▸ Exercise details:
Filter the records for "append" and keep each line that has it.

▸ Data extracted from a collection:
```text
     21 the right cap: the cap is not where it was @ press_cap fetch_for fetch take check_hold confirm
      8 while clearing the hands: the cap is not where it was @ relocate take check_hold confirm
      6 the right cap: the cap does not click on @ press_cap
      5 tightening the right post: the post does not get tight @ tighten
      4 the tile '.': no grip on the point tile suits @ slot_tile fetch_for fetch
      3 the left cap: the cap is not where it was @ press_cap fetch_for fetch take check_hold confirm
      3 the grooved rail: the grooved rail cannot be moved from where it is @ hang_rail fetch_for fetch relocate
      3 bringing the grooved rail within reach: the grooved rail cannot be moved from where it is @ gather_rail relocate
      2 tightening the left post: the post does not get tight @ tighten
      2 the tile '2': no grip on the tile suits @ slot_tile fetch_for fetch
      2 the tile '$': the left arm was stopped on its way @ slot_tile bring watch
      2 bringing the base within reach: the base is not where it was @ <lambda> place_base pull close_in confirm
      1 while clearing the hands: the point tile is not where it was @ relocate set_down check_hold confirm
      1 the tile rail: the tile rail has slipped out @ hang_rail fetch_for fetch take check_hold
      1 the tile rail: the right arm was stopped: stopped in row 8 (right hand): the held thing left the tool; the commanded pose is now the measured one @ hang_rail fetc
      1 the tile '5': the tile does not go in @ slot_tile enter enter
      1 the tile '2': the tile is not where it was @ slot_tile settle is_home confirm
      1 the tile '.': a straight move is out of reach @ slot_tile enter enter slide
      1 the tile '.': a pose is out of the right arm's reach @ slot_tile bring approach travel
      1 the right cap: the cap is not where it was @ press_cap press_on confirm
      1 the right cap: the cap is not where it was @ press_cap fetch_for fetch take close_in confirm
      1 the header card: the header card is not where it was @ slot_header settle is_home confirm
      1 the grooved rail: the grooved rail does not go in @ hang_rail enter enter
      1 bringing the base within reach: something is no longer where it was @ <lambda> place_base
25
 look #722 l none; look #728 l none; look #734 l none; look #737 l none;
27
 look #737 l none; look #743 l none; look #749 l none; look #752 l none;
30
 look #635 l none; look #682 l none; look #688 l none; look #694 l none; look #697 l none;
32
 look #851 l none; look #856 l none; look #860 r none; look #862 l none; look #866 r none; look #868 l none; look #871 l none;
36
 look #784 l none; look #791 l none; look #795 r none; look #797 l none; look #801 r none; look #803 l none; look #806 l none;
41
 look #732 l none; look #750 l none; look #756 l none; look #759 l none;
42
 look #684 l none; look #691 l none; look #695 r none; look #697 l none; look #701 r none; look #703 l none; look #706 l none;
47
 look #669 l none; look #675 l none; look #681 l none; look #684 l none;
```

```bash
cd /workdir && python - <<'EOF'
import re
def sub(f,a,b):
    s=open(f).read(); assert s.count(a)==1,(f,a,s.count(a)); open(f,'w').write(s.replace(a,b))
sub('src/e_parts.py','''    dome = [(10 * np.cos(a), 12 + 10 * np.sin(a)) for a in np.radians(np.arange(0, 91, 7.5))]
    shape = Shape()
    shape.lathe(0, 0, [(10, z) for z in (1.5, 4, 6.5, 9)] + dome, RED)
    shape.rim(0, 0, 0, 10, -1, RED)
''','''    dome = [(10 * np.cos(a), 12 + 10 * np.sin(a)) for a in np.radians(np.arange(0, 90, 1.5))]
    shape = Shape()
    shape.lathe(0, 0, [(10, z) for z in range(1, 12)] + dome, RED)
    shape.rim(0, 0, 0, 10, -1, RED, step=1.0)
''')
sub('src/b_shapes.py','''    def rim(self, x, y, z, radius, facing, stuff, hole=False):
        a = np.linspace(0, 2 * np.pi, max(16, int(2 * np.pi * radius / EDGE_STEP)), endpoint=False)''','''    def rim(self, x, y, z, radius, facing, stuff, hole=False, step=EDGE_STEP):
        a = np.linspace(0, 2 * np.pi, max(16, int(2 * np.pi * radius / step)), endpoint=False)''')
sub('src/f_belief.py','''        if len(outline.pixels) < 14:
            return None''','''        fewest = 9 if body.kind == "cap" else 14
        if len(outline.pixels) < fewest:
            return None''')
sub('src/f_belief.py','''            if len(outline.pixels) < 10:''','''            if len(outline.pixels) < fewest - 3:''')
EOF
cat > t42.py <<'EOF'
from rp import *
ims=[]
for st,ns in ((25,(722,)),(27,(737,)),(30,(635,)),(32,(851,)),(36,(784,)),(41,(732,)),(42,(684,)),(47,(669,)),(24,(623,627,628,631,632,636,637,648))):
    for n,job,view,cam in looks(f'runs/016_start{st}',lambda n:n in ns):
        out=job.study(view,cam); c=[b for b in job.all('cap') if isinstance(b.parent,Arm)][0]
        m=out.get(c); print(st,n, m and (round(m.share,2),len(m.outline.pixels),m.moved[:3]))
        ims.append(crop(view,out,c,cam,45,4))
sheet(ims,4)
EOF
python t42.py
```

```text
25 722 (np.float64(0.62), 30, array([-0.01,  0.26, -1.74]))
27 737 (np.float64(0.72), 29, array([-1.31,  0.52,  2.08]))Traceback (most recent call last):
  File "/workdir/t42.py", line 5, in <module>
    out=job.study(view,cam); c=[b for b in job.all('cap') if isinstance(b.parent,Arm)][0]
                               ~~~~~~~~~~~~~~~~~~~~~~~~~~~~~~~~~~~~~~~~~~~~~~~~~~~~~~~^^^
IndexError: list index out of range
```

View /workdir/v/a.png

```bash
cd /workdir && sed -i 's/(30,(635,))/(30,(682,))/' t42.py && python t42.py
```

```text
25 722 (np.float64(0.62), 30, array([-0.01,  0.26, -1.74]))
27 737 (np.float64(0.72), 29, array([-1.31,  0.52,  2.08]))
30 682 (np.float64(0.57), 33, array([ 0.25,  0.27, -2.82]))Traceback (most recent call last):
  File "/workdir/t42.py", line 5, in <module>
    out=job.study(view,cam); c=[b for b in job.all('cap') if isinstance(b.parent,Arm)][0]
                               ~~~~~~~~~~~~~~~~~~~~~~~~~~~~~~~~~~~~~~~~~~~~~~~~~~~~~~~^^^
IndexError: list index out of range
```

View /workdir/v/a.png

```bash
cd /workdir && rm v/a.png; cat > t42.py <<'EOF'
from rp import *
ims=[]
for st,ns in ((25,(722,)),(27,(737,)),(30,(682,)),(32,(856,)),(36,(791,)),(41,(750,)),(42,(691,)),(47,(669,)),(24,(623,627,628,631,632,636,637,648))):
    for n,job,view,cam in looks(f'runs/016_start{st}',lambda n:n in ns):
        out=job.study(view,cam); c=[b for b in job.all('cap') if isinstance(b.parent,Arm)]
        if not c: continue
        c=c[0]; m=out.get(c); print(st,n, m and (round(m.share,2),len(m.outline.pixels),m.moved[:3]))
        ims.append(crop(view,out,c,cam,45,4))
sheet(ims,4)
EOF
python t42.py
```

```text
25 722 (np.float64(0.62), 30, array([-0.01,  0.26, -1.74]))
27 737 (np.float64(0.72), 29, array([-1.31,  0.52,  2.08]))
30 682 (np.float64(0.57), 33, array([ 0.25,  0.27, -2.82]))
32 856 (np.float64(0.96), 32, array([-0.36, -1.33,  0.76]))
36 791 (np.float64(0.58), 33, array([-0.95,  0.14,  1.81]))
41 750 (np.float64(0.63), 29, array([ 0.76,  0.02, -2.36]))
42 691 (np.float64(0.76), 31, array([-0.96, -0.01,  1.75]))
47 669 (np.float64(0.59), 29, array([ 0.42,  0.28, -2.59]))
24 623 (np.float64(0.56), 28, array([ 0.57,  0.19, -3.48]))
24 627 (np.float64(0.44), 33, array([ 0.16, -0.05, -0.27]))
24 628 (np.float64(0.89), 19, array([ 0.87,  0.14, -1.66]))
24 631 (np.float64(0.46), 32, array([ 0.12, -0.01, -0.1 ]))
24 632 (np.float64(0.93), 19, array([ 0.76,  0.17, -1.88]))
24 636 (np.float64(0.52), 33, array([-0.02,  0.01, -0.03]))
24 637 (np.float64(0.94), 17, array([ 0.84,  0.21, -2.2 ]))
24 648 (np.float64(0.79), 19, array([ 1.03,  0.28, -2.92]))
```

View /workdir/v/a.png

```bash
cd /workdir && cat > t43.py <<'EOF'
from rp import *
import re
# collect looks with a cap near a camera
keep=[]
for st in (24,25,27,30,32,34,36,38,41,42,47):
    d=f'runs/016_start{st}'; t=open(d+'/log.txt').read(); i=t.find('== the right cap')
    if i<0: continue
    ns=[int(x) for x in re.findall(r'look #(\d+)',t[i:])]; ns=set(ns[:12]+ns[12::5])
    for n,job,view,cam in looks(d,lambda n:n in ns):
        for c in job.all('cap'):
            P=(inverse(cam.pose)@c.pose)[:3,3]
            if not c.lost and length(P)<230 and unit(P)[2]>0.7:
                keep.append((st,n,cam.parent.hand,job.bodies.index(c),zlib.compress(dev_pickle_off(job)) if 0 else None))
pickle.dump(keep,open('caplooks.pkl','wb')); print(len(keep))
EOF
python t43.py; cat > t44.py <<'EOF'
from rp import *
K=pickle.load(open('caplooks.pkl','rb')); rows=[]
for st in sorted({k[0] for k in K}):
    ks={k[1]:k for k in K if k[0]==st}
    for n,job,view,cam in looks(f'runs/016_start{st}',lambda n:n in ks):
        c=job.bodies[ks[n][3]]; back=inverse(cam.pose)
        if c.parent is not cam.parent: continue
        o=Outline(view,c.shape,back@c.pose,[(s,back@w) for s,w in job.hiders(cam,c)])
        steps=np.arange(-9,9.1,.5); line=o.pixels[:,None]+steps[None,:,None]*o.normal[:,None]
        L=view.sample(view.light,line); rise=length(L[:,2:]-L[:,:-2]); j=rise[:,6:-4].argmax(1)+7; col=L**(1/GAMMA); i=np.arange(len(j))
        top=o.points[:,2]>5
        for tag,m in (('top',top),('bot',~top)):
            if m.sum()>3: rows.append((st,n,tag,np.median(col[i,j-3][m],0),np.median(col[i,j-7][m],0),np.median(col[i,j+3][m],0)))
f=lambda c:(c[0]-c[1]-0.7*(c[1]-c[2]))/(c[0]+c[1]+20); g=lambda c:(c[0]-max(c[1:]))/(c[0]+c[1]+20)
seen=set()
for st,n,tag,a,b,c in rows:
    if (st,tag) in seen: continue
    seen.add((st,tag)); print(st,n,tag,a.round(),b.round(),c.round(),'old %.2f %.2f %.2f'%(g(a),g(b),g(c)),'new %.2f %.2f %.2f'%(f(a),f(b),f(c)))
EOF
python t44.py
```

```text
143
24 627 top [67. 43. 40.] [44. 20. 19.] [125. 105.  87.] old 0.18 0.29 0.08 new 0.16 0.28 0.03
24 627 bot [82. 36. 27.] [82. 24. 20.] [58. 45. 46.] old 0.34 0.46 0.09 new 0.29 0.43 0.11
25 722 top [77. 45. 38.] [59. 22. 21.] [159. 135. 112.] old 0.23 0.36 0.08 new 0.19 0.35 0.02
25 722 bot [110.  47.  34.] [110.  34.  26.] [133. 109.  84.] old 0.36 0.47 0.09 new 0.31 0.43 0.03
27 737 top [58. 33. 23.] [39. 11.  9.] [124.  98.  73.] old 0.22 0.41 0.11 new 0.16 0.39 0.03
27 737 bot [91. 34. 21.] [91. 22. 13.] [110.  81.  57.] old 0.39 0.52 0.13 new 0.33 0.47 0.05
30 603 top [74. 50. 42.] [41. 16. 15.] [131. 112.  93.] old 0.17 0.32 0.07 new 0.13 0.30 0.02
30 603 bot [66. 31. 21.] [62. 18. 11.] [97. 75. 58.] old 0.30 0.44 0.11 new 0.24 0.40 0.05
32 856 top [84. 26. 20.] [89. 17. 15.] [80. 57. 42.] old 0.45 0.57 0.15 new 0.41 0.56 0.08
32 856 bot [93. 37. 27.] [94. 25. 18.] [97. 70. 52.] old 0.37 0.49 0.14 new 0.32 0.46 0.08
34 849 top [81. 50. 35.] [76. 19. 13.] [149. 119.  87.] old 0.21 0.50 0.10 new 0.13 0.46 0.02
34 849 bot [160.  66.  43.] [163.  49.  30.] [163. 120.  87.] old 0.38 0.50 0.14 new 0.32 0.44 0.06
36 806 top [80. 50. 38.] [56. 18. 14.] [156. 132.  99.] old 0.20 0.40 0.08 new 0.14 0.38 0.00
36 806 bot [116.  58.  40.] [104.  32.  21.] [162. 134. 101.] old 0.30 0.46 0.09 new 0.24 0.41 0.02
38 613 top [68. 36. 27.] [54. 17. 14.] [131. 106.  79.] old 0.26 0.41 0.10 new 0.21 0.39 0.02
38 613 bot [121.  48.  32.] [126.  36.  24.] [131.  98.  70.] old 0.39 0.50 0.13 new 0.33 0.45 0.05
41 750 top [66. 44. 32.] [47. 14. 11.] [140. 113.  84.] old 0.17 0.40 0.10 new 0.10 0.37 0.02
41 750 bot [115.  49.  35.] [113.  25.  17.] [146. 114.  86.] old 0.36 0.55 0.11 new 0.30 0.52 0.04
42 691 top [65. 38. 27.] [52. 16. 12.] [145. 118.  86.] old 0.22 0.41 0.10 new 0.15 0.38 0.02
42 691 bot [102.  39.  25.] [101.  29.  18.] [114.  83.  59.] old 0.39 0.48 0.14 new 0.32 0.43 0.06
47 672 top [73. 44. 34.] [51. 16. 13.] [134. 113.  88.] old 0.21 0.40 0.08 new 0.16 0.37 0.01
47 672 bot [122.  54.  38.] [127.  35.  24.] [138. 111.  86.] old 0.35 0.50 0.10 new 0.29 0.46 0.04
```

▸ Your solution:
        ims.append(crop(view,out,c,cam,45,4))
        ims.append(crop(view,out,c,cam,45,4))
                keep.append((st,n,cam.parent.hand,job.bodies.index(c),zlib.compress(dev_pickle_off(job)) if 0 else None))
            if m.sum()>3: rows.append((st,n,tag,np.median(col[i,j-3][m],0),np.median(col[i,j-7][m],0),np.median(col[i,j+3][m],0)))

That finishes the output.